B Present address: School of Forest Resources and Conservation, University of Florida, Newins-Ziegler Hall, PO Box 110410, Gainesville, FL 32611-0410, USA.
C USDA Forest Service, Pacific Southwest Research Station, 3644 Avtech Parkway, Redding, CA 96002, USA.
D Corresponding author. Email: jkreye@ufl.edu
International Journal of Wildland Fire 20(2) 308-317 https://doi.org/10.1071/WF09126
Submitted: 3 November 2009 Accepted: 3 June 2010 Published: 30 March 2011
Abstract
Mechanical mastication is a fuels treatment that converts shrubs and small trees into dense fuelbeds composed of fractured woody particles. Although compaction is thought to reduce fireline intensity, the added particle surface area due to fracturing could also influence fire behaviour. We evaluated effects of particle fracturing and moisture content (ranging from 2.5 to 13%) on fire behaviour in fuelbeds composed of masticated Arctostaphylos manzanita Parry and Ceanothus velutinus Dougl. shrubs in the laboratory. Fuelbeds composed of fractured particles did not burn with greater intensity than fuelbeds composed of intact particles, as hypothesised. Flame heights ranged from 54 to 95 cm and fireline intensity from 50 to 140 kJ s–1 m–1, approximating values observed in field experiments. Masticated fuelbeds burned with shorter flame heights and longer flaming duration under higher fuel moistures, but duration of lethal heating (>60°C) above fuelbeds did not differ across the range of fuel moistures, averaging 12 min over a 0.1-m2 area.

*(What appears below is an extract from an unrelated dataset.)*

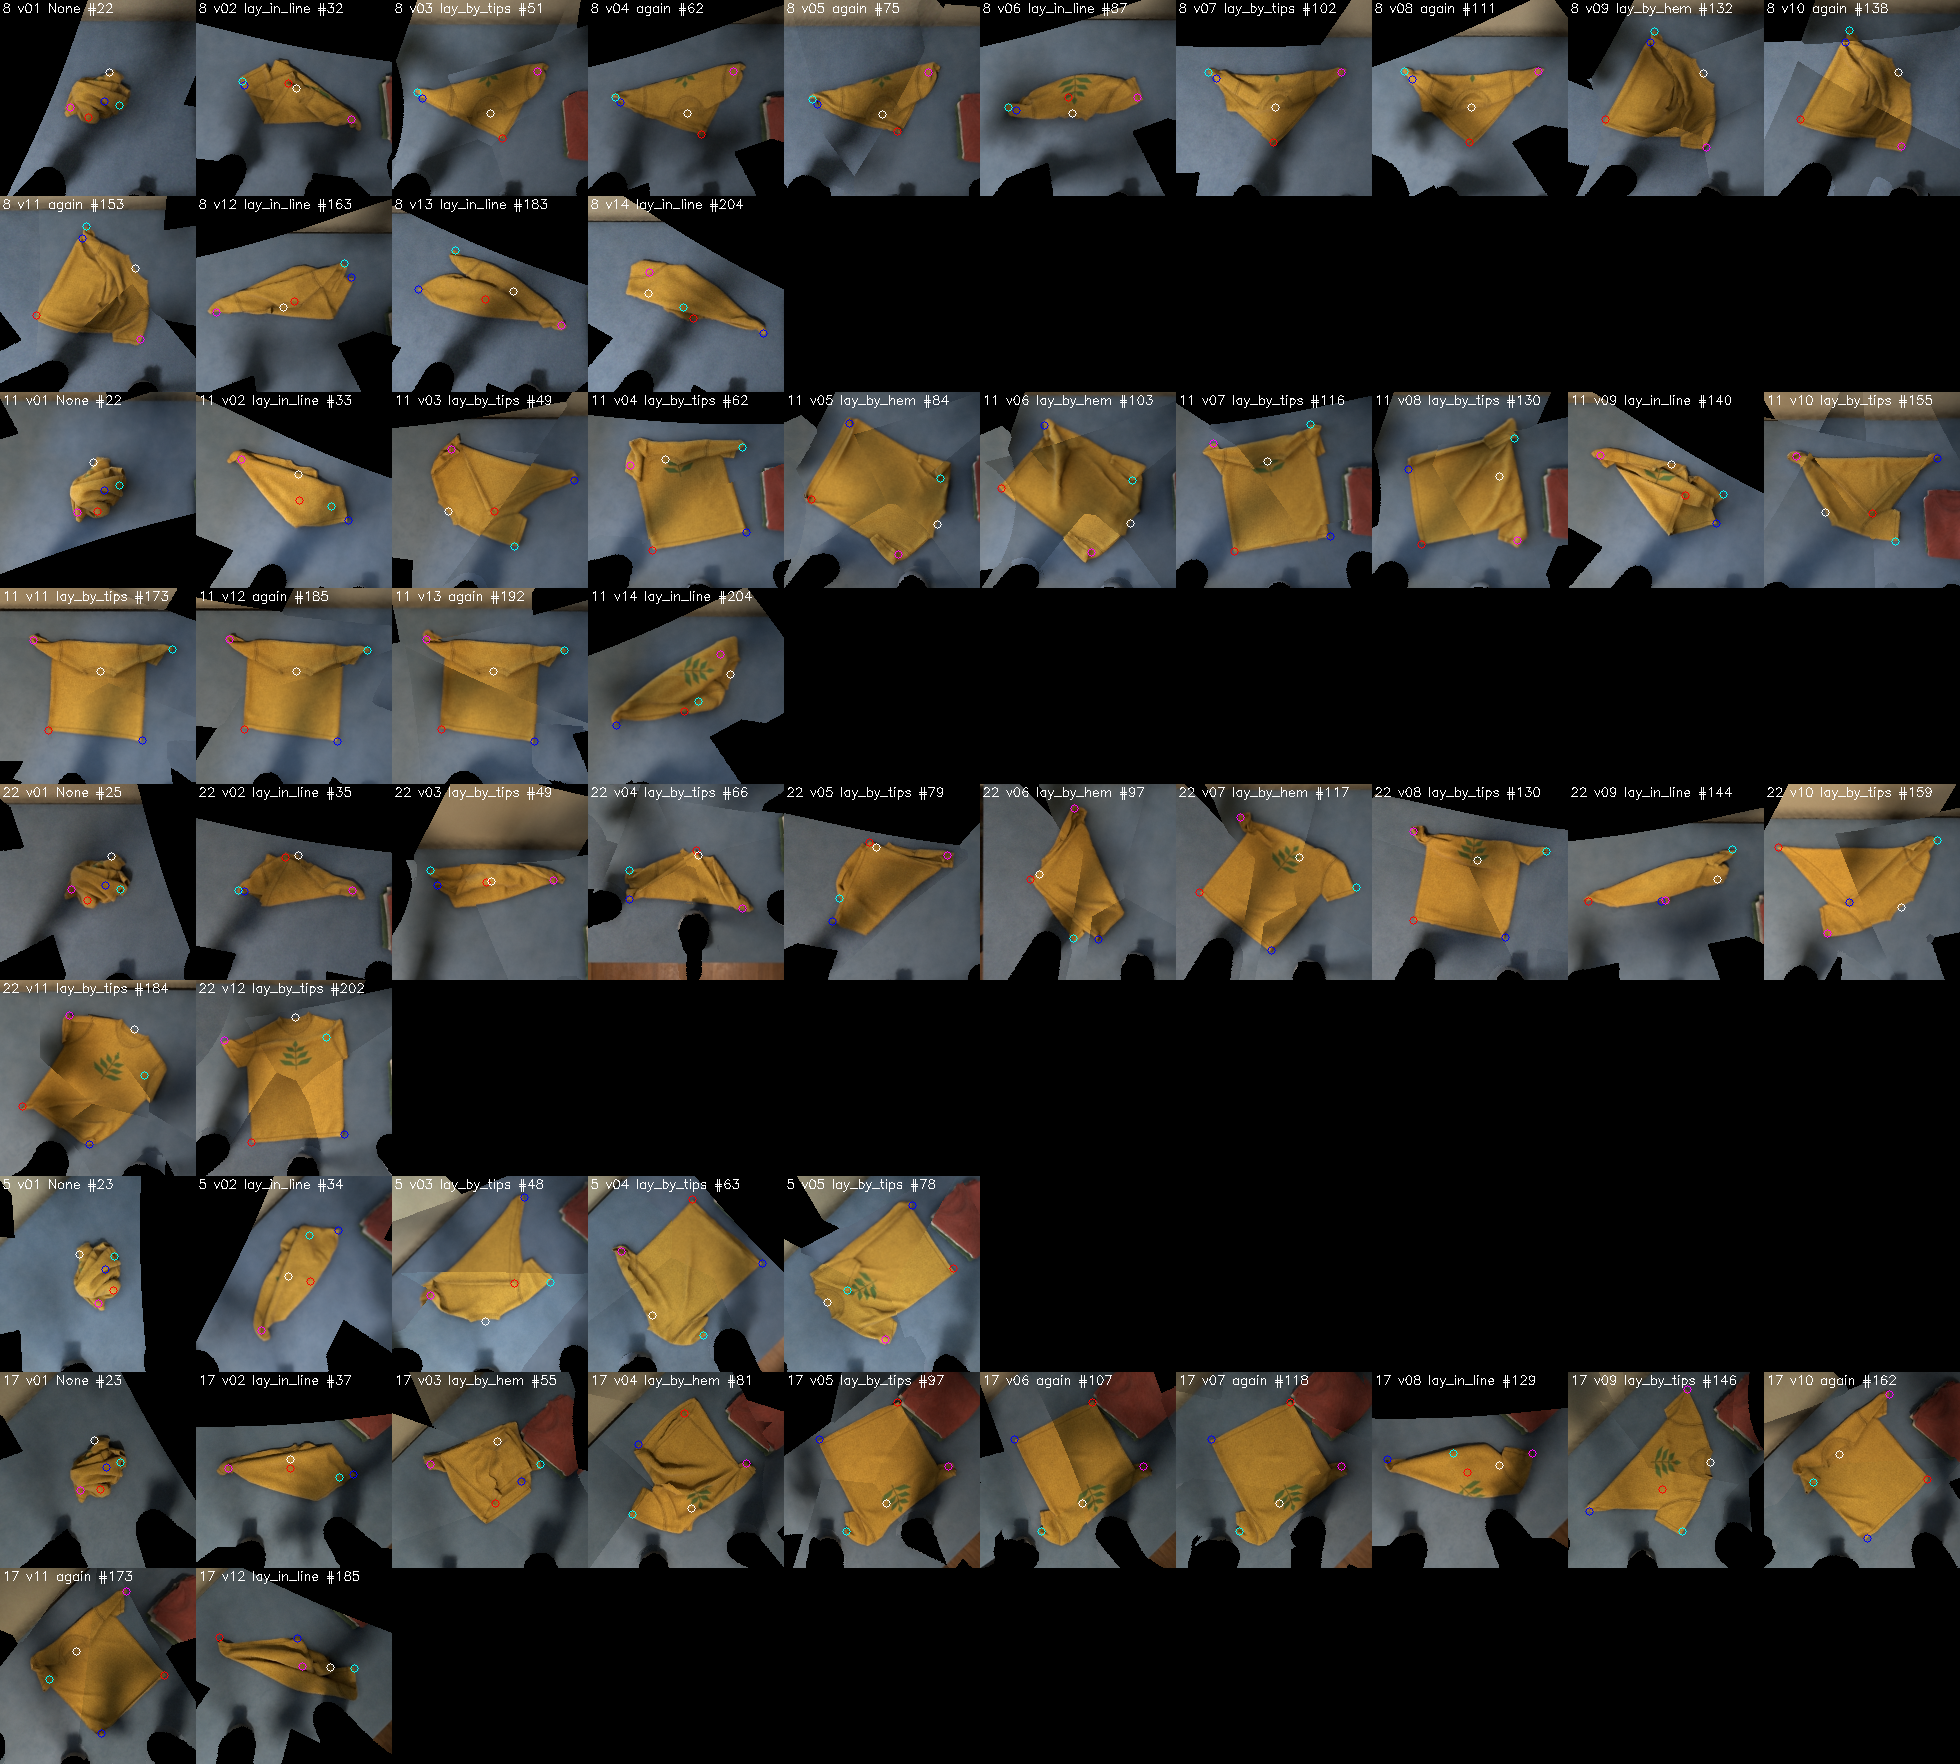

Our results suggest that expected fire behaviour increases due to particle fracturing may be overwhelmed by fuelbed bulk density. The long-duration heating of burning masticated fuels may require managers to mitigate effects to trees and soils when fuel loads are high.
Additional keywords: Arctostaphylos, Ceanothus, fire intensity, fuels management, mechanical fuels treatment.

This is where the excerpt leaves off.